Quelle fut alors la consolation de ces pauvres captifs, de se voir délivrés de la rage de ces deux barbares ? mais quelle fut en même temps leur frayeur dans le danger presque évident de périr de la même manière qu'ils étaient morts ? Comme ils attendaient sans oser respirer ce qui devait leur arriver, la lionne, qui se crut découverte, prit ses petits dans sa gueule et les transporta ailleurs, cédant ainsi la place aux chastes serviteurs de Jésus-Christ. Lorsqu'ils eurent attendu quelque temps dans la crainte qu'elle ne revînt, ils sortirent de la caverne, et, montant sur les chameaux de leur maître qu'ils trouvèrent chargés de provisions, ils continuèrent leur route et arrivèrent, au bout de dix jours de fuite, sur les terres de l'empire romain. Ayant raconté toute leur aventure au tribun de la première garnison, et ensuite au gouverneur de la Mésopotamie, ils vendirent leurs chameaux pour avoir de quoi achever leur voyage.
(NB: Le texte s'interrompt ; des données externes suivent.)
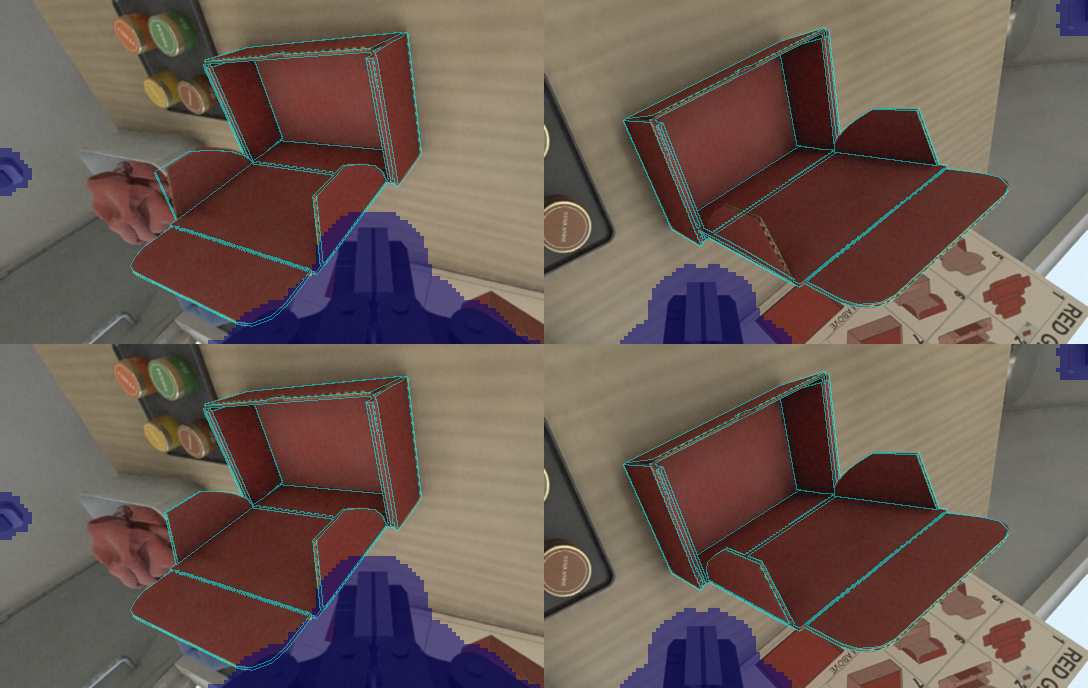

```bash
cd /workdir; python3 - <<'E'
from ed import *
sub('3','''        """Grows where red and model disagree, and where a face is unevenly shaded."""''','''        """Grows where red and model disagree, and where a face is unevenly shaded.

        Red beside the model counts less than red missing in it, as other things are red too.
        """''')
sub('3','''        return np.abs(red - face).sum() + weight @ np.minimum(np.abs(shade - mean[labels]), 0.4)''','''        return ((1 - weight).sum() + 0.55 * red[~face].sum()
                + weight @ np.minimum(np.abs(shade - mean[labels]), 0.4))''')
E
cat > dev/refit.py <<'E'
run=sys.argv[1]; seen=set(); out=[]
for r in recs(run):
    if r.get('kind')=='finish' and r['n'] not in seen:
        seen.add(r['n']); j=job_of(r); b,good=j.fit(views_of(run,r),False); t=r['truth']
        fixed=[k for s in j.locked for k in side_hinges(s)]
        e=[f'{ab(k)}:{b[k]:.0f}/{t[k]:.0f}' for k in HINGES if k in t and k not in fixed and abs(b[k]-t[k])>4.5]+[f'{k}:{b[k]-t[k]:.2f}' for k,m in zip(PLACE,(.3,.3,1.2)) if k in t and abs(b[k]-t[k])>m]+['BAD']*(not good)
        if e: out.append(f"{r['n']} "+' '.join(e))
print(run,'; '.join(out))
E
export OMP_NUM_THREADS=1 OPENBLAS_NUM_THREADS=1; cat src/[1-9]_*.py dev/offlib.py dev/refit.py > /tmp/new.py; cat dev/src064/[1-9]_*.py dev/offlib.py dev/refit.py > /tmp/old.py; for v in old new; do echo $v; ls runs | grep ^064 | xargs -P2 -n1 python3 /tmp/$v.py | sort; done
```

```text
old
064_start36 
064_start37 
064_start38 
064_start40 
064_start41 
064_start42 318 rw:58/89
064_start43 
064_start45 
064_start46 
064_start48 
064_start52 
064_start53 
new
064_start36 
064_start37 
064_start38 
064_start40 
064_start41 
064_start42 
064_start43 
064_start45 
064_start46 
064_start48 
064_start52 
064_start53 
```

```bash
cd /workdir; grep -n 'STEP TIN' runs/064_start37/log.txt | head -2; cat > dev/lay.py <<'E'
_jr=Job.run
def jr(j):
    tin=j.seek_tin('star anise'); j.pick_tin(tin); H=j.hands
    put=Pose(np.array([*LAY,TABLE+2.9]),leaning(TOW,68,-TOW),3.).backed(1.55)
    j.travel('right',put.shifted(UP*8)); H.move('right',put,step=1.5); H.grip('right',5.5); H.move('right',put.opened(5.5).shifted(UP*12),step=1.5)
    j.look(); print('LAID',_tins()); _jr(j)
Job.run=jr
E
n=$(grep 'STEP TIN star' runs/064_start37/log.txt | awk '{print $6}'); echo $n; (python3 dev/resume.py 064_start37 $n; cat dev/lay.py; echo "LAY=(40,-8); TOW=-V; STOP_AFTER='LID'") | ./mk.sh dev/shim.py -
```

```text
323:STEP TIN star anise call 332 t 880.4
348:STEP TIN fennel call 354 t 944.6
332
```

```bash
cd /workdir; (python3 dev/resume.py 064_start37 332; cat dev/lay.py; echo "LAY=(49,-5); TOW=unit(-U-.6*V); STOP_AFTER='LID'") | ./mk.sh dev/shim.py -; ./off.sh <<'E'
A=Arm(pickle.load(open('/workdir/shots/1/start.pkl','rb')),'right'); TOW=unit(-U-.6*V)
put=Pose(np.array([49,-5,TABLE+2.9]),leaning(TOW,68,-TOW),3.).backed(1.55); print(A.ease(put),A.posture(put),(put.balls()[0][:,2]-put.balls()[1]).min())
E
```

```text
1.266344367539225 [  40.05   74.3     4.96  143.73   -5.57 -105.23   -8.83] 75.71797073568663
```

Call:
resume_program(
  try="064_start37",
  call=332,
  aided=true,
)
Malc, apprenant que son abbé était mort, se joignit à d'autres religieux et mit son épouse prétendue dans une compagnie de vierges. Depuis, il l'aima toujours comme sa sœur, mais il ne s'y fia pas comme à une sœur. Il vécut avec tant de sainteté, que ceux qui le connaissaient en dirent des merveilles à saint Jérôme. Ce saint docteur lui parla lui-même et à cette femme, et apprit de leur bouche ce qu'il en a écrit.
Il finit leur histoire en ces termes : « Voilà ce que le vieillard Malc m'a raconté lorsque j'étais encore jeune, et maintenant que je suis vieux, je le raconte aux autres personnes chastes, priant les vierges de conserver leur intégrité, et chacun de mes lecteurs d'informer la postérité de ces merveilles, afin que tout le monde sache que la publicité ne peut être captive, qu'elle ne cède ni aux épées des hommes ni aux dents des bêtes farouches, et que celui qui s'est dévoué à Jésus-Christ peut bien mourir, mais ne peut jamais être vaincu ».
Le martyrologe romain fait mémoire en ce jour de saint Malc. Il ne faut pas le confondre avec un religieux nommé Malachien, dont parle Sozomène au livre sixième de son *Histoire*, chapitre xxxii, quoique leurs actes se ressemblent en plusieurs choses, et qu'ils aient vécu dans le même siècle. On peut inférer de ce qu'en dit saint Jérôme, qu'il mourut vers l'an 378.
On le représente gardant les troupeaux de son maître. A ses pieds sont plusieurs fourmis qui semblent attirer l'attention du Saint.
Saint Jérôme, Vie des saints cruites, livre IV.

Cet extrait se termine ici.